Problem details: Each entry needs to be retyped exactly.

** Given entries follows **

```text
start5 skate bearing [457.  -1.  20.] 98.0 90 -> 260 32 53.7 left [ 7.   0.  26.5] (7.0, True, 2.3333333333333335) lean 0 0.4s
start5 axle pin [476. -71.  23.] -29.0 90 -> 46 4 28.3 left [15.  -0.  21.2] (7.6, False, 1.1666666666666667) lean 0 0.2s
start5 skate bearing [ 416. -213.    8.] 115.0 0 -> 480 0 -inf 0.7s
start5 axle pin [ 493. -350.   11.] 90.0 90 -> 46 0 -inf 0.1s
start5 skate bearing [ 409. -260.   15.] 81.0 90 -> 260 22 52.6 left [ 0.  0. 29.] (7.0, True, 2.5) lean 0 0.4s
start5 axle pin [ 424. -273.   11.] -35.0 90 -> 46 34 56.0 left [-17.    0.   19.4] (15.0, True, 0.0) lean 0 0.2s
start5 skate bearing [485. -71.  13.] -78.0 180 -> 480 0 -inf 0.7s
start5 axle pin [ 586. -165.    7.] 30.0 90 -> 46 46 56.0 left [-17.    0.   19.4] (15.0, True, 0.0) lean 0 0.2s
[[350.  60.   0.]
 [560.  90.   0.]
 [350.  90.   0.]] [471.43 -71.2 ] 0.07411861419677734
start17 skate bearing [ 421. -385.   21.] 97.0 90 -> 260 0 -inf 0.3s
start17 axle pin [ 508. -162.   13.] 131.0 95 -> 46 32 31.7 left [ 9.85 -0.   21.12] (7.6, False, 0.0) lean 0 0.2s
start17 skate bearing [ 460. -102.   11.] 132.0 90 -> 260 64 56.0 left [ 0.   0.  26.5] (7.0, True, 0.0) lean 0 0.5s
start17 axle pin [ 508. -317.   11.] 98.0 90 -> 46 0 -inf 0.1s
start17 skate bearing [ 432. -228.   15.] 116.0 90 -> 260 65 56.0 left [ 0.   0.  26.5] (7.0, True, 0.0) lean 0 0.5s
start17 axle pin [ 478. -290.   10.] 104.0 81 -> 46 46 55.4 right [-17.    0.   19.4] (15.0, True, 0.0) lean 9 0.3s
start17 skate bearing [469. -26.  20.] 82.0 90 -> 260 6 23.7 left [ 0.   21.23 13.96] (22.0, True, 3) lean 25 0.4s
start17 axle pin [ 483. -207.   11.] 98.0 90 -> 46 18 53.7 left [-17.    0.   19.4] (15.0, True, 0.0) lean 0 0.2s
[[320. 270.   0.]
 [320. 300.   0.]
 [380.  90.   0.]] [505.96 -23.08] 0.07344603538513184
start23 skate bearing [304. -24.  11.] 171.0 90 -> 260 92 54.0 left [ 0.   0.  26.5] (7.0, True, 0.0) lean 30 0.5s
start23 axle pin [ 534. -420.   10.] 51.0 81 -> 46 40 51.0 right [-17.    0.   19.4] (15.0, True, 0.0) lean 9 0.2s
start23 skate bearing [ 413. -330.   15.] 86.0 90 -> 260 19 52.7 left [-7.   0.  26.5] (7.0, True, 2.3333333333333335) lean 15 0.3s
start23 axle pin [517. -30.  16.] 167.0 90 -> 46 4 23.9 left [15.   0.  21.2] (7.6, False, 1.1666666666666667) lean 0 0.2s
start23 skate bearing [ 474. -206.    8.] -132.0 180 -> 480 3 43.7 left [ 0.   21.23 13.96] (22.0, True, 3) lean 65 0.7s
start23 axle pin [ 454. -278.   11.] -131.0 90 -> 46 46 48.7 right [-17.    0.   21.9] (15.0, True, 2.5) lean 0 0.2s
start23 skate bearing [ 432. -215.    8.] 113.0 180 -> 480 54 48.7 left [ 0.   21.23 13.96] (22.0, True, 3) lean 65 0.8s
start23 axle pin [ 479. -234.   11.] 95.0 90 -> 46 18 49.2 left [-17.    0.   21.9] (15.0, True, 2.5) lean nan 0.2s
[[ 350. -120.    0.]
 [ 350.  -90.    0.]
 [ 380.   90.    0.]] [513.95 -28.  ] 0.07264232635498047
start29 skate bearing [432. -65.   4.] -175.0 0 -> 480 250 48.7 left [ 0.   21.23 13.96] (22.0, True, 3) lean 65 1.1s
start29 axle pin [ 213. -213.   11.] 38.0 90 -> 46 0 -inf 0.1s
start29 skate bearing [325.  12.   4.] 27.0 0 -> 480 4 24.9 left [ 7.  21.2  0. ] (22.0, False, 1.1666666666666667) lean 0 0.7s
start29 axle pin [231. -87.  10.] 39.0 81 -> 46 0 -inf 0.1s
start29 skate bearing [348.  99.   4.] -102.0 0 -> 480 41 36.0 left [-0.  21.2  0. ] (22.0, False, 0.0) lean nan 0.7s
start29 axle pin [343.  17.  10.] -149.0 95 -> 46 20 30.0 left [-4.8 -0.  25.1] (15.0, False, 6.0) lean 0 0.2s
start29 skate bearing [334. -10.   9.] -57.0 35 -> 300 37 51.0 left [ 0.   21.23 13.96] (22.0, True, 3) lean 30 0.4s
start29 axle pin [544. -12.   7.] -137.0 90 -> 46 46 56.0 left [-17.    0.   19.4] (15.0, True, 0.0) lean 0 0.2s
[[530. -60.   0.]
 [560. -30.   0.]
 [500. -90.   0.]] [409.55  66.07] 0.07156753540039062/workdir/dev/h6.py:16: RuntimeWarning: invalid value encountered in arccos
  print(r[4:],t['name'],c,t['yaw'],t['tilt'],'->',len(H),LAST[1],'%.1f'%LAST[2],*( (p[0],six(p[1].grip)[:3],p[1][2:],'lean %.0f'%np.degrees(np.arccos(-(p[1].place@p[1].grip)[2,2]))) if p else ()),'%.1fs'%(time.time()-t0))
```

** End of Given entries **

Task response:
```text
start5 skate bearing [457.  -1.  20.] 98.0 90 -> 260 32 53.7 left [ 7.   0.  26.5] (7.0, True, 2.3333333333333335) lean 0 0.4s
start5 axle pin [476. -71.  23.] -29.0 90 -> 46 4 28.3 left [15.  -0.  21.2] (7.6, False, 1.1666666666666667) lean 0 0.2s
start5 skate bearing [ 416. -213.    8.] 115.0 0 -> 480 0 -inf 0.7s
start5 axle pin [ 493. -350.   11.] 90.0 90 -> 46 0 -inf 0.1s
start5 skate bearing [ 409. -260.   15.] 81.0 90 -> 260 22 52.6 left [ 0.  0. 29.] (7.0, True, 2.5) lean 0 0.4s
start5 axle pin [ 424. -273.   11.] -35.0 90 -> 46 34 56.0 left [-17.    0.   19.4] (15.0, True, 0.0) lean 0 0.2s
start5 skate bearing [485. -71.  13.] -78.0 180 -> 480 0 -inf 0.7s
start5 axle pin [ 586. -165.    7.] 30.0 90 -> 46 46 56.0 left [-17.    0.   19.4] (15.0, True, 0.0) lean 0 0.2s
[[350.  60.   0.]
 [560.  90.   0.]
 [350.  90.   0.]] [471.43 -71.2 ] 0.07411861419677734
start17 skate bearing [ 421. -385.   21.] 97.0 90 -> 260 0 -inf 0.3s
start17 axle pin [ 508. -162.   13.] 131.0 95 -> 46 32 31.7 left [ 9.85 -0.   21.12] (7.6, False, 0.0) lean 0 0.2s
start17 skate bearing [ 460. -102.   11.] 132.0 90 -> 260 64 56.0 left [ 0.   0.  26.5] (7.0, True, 0.0) lean 0 0.5s
start17 axle pin [ 508. -317.   11.] 98.0 90 -> 46 0 -inf 0.1s
start17 skate bearing [ 432. -228.   15.] 116.0 90 -> 260 65 56.0 left [ 0.   0.  26.5] (7.0, True, 0.0) lean 0 0.5s
start17 axle pin [ 478. -290.   10.] 104.0 81 -> 46 46 55.4 right [-17.    0.   19.4] (15.0, True, 0.0) lean 9 0.3s
start17 skate bearing [469. -26.  20.] 82.0 90 -> 260 6 23.7 left [ 0.   21.23 13.96] (22.0, True, 3) lean 25 0.4s
start17 axle pin [ 483. -207.   11.] 98.0 90 -> 46 18 53.7 left [-17.    0.   19.4] (15.0, True, 0.0) lean 0 0.2s
[[320. 270.   0.]
 [320. 300.   0.]
 [380.  90.   0.]] [505.96 -23.08] 0.07344603538513184
start23 skate bearing [304. -24.  11.] 171.0 90 -> 260 92 54.0 left [ 0.   0.  26.5] (7.0, True, 0.0) lean 30 0.5s
start23 axle pin [ 534. -420.   10.] 51.0 81 -> 46 40 51.0 right [-17.    0.   19.4] (15.0, True, 0.0) lean 9 0.2s
start23 skate bearing [ 413. -330.   15.] 86.0 90 -> 260 19 52.7 left [-7.   0.  26.5] (7.0, True, 2.3333333333333335) lean 15 0.3s
start23 axle pin [517. -30.  16.] 167.0 90 -> 46 4 23.9 left [15.   0.  21.2] (7.6, False, 1.1666666666666667) lean 0 0.2s
start23 skate bearing [ 474. -206.    8.] -132.0 180 -> 480 3 43.7 left [ 0.   21.23 13.96] (22.0, True, 3) lean 65 0.7s
start23 axle pin [ 454. -278.   11.] -131.0 90 -> 46 46 48.7 right [-17.    0.   21.9] (15.0, True, 2.5) lean 0 0.2s
start23 skate bearing [ 432. -215.    8.] 113.0 180 -> 480 54 48.7 left [ 0.   21.23 13.96] (22.0, True, 3) lean 65 0.8s
start23 axle pin [ 479. -234.   11.] 95.0 90 -> 46 18 49.2 left [-17.    0.   21.9] (15.0, True, 2.5) lean nan 0.2s
[[ 350. -120.    0.]
 [ 350.  -90.    0.]
 [ 380.   90.    0.]] [513.95 -28.  ] 0.07264232635498047
start29 skate bearing [432. -65.   4.] -175.0 0 -> 480 250 48.7 left [ 0.   21.23 13.96] (22.0, True, 3) lean 65 1.1s
start29 axle pin [ 213. -213.   11.] 38.0 90 -> 46 0 -inf 0.1s
start29 skate bearing [325.  12.   4.] 27.0 0 -> 480 4 24.9 left [ 7.  21.2  0. ] (22.0, False, 1.1666666666666667) lean 0 0.7s
start29 axle pin [231. -87.  10.] 39.0 81 -> 46 0 -inf 0.1s
start29 skate bearing [348.  99.   4.] -102.0 0 -> 480 41 36.0 left [-0.  21.2  0. ] (22.0, False, 0.0) lean nan 0.7s
start29 axle pin [343.  17.  10.] -149.0 95 -> 46 20 30.0 left [-4.8 -0.  25.1] (15.0, False, 6.0) lean 0 0.2s
start29 skate bearing [334. -10.   9.] -57.0 35 -> 300 37 51.0 left [ 0.   21.23 13.96] (22.0, True, 3) lean 30 0.4s
start29 axle pin [544. -12.   7.] -137.0 90 -> 46 46 56.0 left [-17.    0.   19.4] (15.0, True, 0.0) lean 0 0.2s
[[530. -60.   0.]
 [560. -30.   0.]
 [500. -90.   0.]] [409.55  66.07] 0.07156753540039062/workdir/dev/h6.py:16: RuntimeWarning: invalid value encountered in arccos
  print(r[4:],t['name'],c,t['yaw'],t['tilt'],'->',len(H),LAST[1],'%.1f'%LAST[2],*( (p[0],six(p[1].grip)[:3],p[1][2:],'lean %.0f'%np.degrees(np.arccos(-(p[1].place@p[1].grip)[2,2]))) if p else ()),'%.1fs'%(time.time()-t0))
```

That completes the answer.